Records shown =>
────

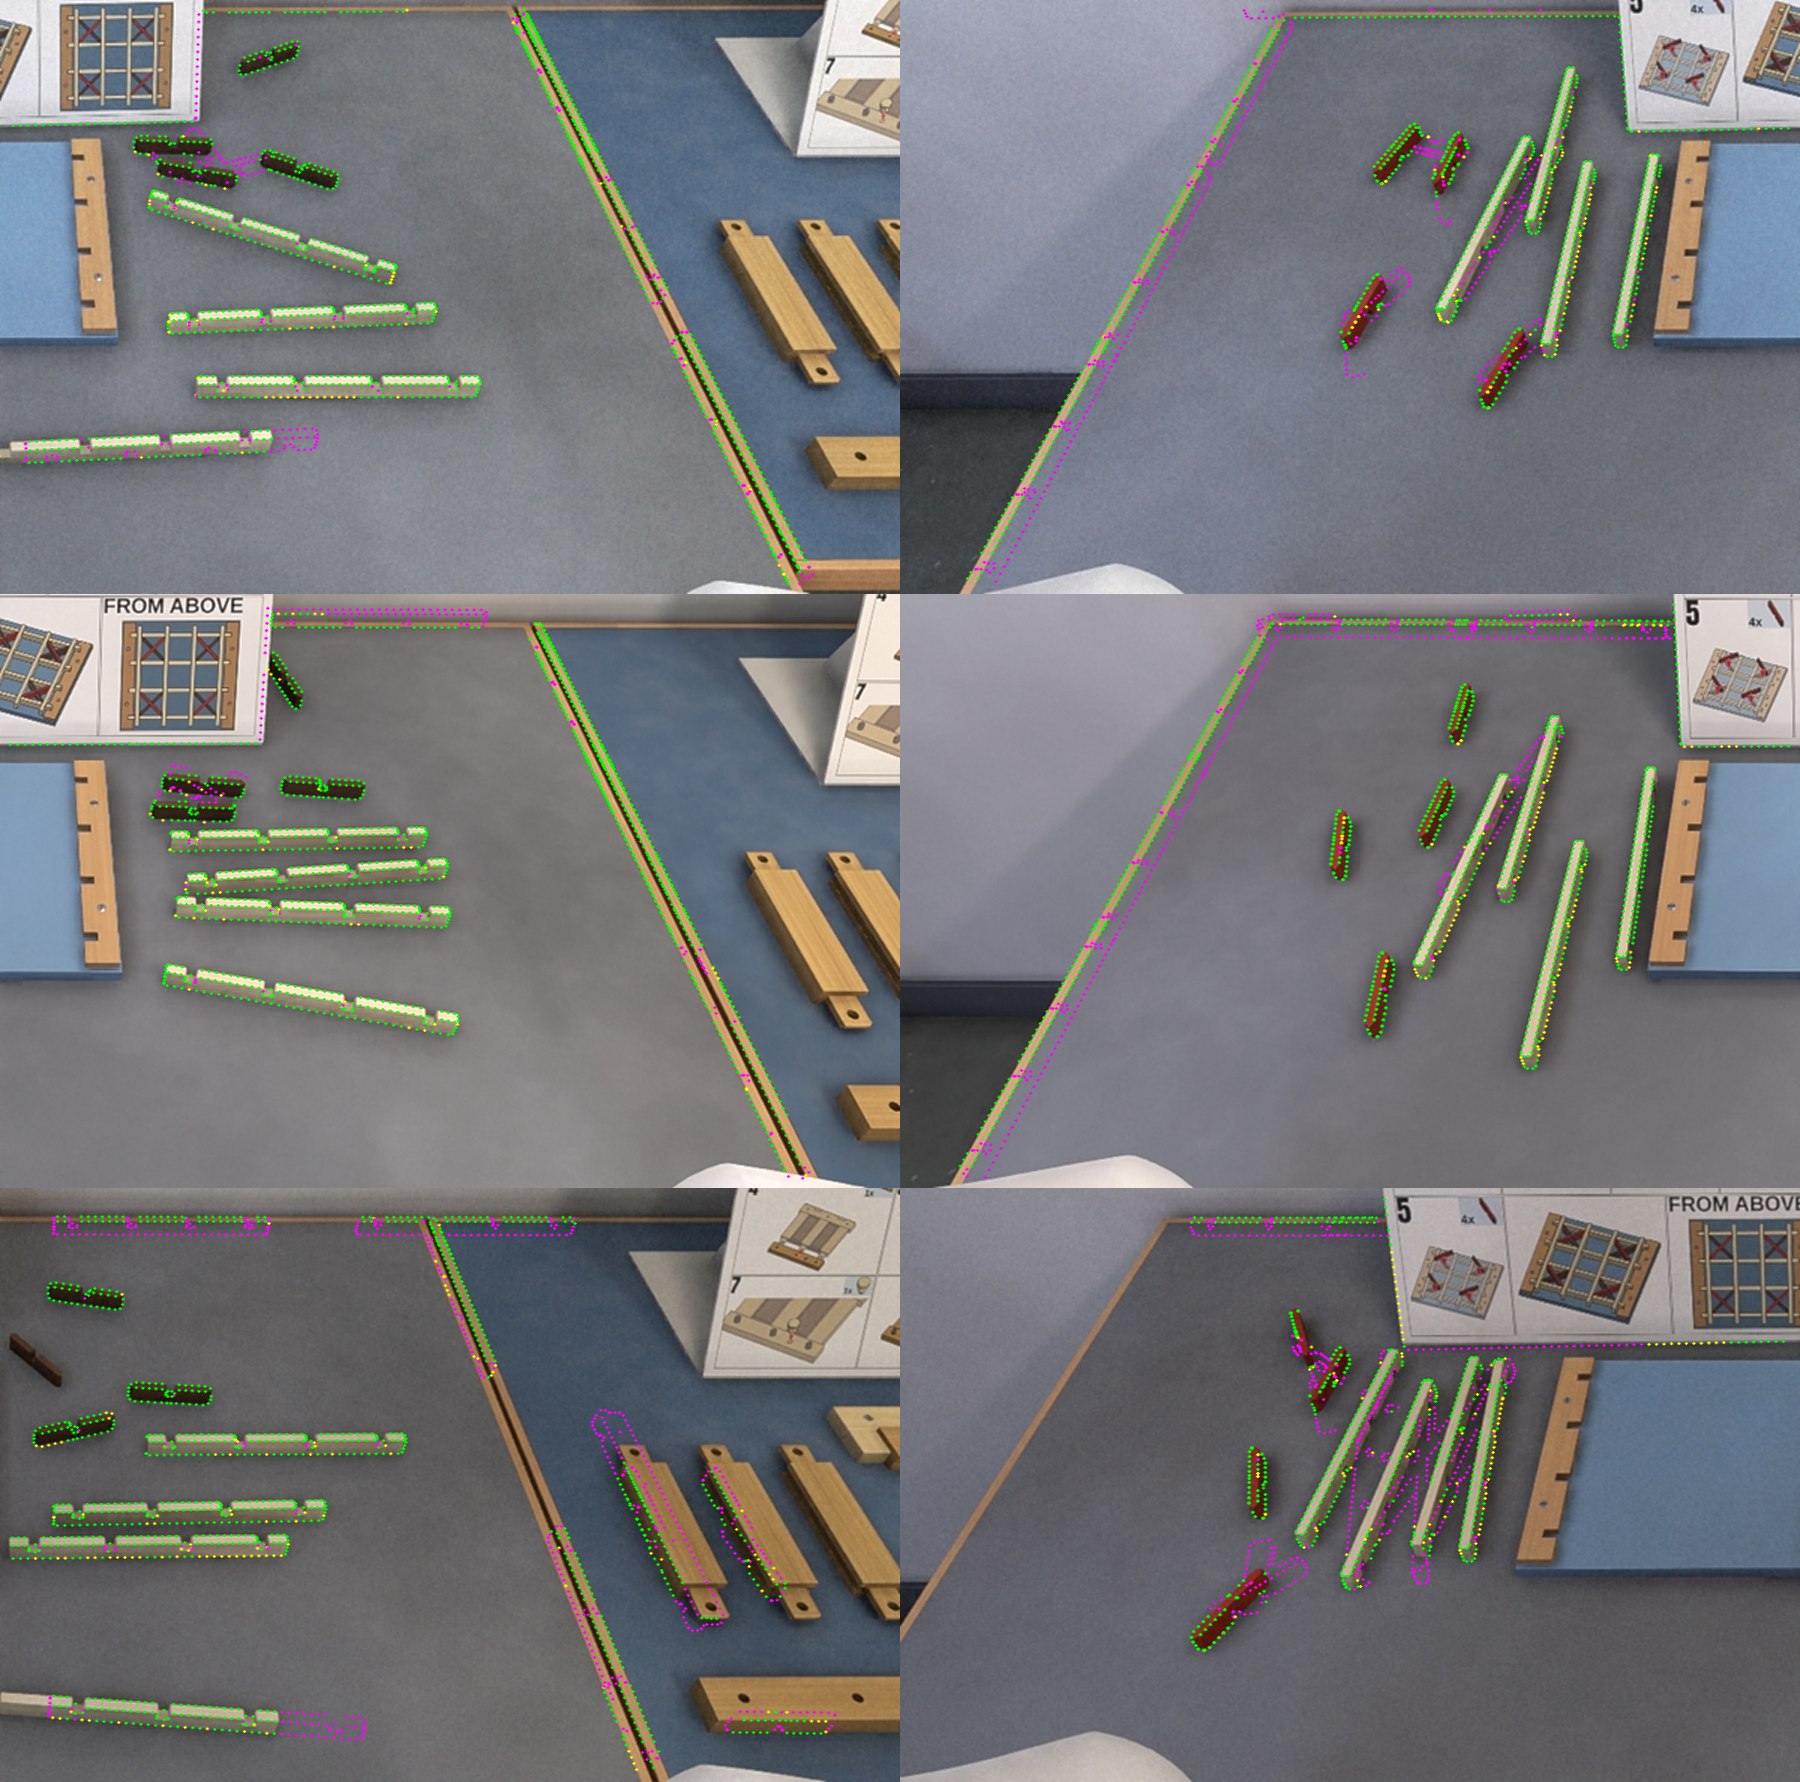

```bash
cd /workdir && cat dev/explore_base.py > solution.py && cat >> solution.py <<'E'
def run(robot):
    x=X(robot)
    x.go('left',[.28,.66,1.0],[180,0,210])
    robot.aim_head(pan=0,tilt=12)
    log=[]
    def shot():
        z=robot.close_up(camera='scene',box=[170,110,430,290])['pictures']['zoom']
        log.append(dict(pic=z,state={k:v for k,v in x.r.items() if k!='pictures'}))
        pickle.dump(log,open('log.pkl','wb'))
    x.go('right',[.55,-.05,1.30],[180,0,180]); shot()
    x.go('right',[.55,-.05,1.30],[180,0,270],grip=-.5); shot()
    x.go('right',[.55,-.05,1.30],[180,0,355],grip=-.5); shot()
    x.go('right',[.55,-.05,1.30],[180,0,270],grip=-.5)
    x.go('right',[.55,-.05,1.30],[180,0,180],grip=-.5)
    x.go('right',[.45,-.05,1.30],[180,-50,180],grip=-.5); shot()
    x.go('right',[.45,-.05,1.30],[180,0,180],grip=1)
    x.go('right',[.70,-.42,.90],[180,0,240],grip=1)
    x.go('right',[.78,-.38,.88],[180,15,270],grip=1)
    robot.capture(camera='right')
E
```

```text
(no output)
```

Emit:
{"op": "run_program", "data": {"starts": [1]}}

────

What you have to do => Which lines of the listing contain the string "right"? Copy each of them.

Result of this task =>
    x.go('right',[.55,-.05,1.30],[180,0,180]); shot()
    x.go('right',[.55,-.05,1.30],[180,0,270],grip=-.5); shot()
    x.go('right',[.55,-.05,1.30],[180,0,355],grip=-.5); shot()
    x.go('right',[.55,-.05,1.30],[180,0,270],grip=-.5)
    x.go('right',[.55,-.05,1.30],[180,0,180],grip=-.5)
    x.go('right',[.45,-.05,1.30],[180,-50,180],grip=-.5); shot()
    x.go('right',[.45,-.05,1.30],[180,0,180],grip=1)
    x.go('right',[.70,-.42,.90],[180,0,240],grip=1)
    x.go('right',[.78,-.38,.88],[180,15,270],grip=1)
    robot.capture(camera='right')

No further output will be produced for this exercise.